Fig. 4 Fatigue crack depth vs. number of fatigue cycles in sea water.
At 298K, cracks also grew steadily with increased N at any f in the range of 10-0.2 Hz indicating growth rate inversion with respect to f (at this temperature, maximum growth rate emerged at 1Hz) for SWRM10, but the growth rate tended to increase monotonically with decreasing f in the range of 10〜0.3 Hz for SWRH42A. While not shown in the figure, a similar trend was observed at 288K (growth rate maximum at f = 0.7 Hz in the range of 10〜0.2 Hz for AWRM10, and f = 0.5 Hz in the range of 10〜0.3 Hz for SWRH42A).

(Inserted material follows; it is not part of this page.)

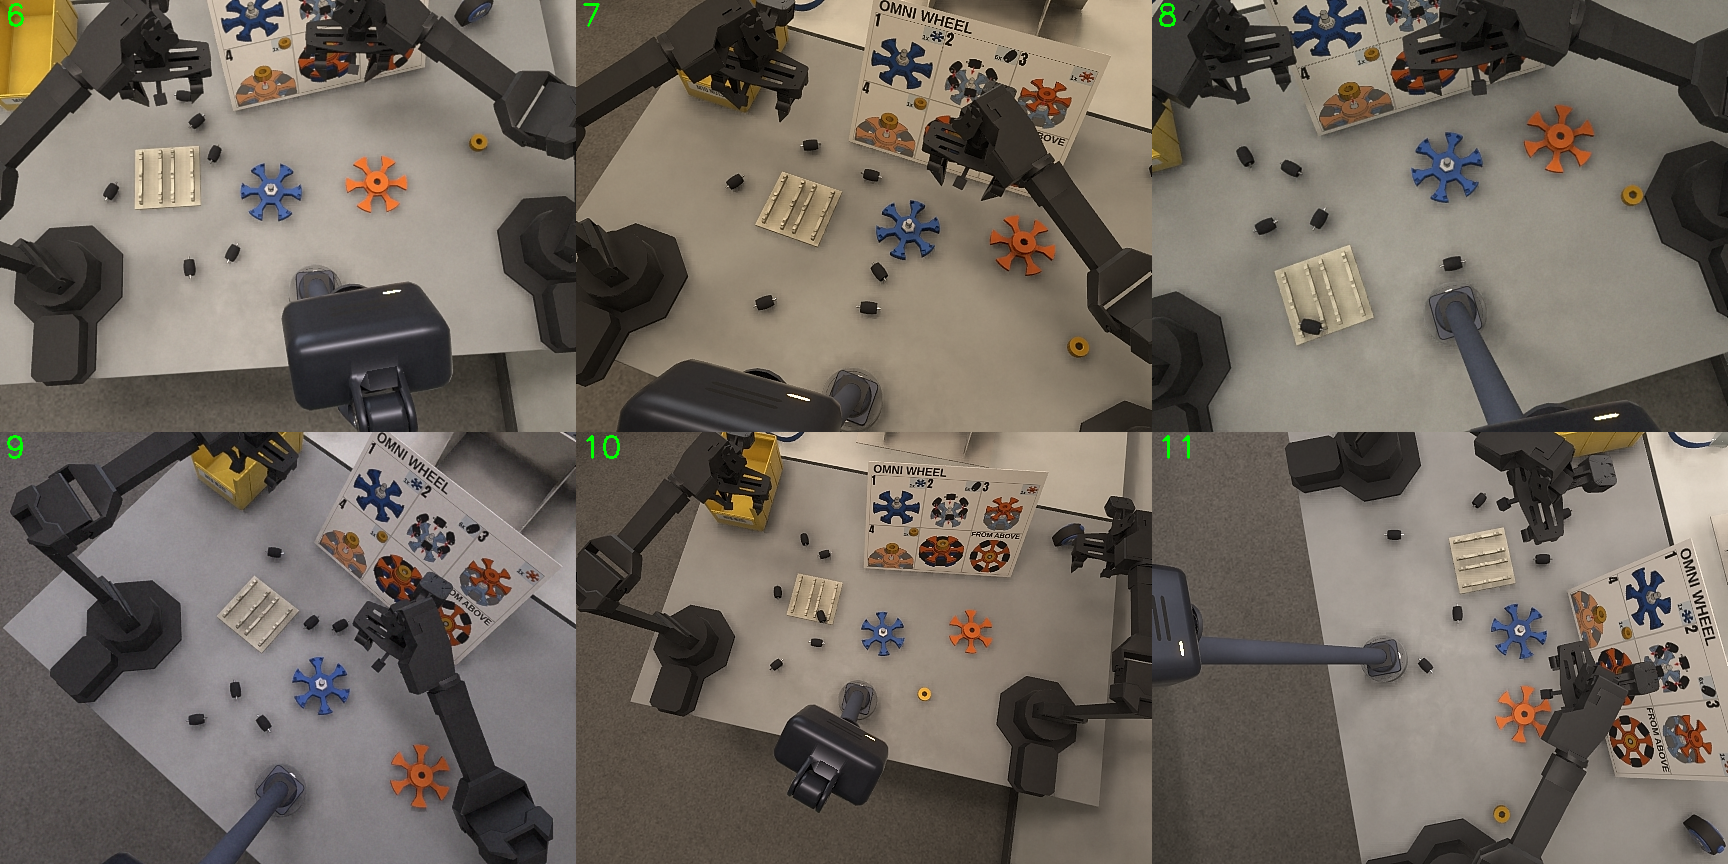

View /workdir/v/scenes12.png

Figure 5 plots the observed aspect ratio against crack depth in 298K seawater for both specimens. As can be seen, with increasing crack depth, the semi-elliptical crack surface geometry approached a semicircular shape. It was also noticed that there was no significant f dependence of aspect ratio in seawater in the range of f = 0.15〜10 Hz for SWRM10, and f = 0.3〜10 Hz for SWRH42A. There was no temperature dependence of aspect ratio in seawater, and aspect ratio vs. crack depth relationships at any other temperature examined were virtually identical to that at 298K, exhibited in Figure 5.
Figure 6 plots the dl/dN vs. Δ K relations in air at f = 10 Hz determined for SWRM10 and SWRH42A from the crack growth curve in Figure 3. As can be seen, dl/dN was higher for SWRH42A than for SWRM10 in the higher Δ K region, but they were indistinguishable in the lower Δ K region, indicating that the crack growth behavior was virtually the same for the both specimens in the low Δ K range.
Similarly, the results concerning crack growth behavior in air showed that the crack growth rate was about the same in all the specimens: mild steel 41 and high-tensile-strength steel SB 50B [4] ; five steels, including SM50B, S45C, and HT80 [5] ; mild steel A36 and low-alloy high-tensile-strength alloy A588 [6] ; S15C, S35C, andS45C [7].
Figure 7 summarizes the dl/dN vs. Δ K relations observed in seawater at 298K as determined from the crack growth curves shown in Figure 4. There was a certain range of Δ K in which dl/dN varied linearly with Δ K in air and seawater, demonstrating the validity of the Paris rule in accordance with the available reports [8-10]. When compared in the range of validity of the Paris rule, dl/dN in seawater was greater than that in air. This trend seemed to be most pronounced in the low Δ K range. Similar trend was observed under other examined temperatures, but the results are not presented here.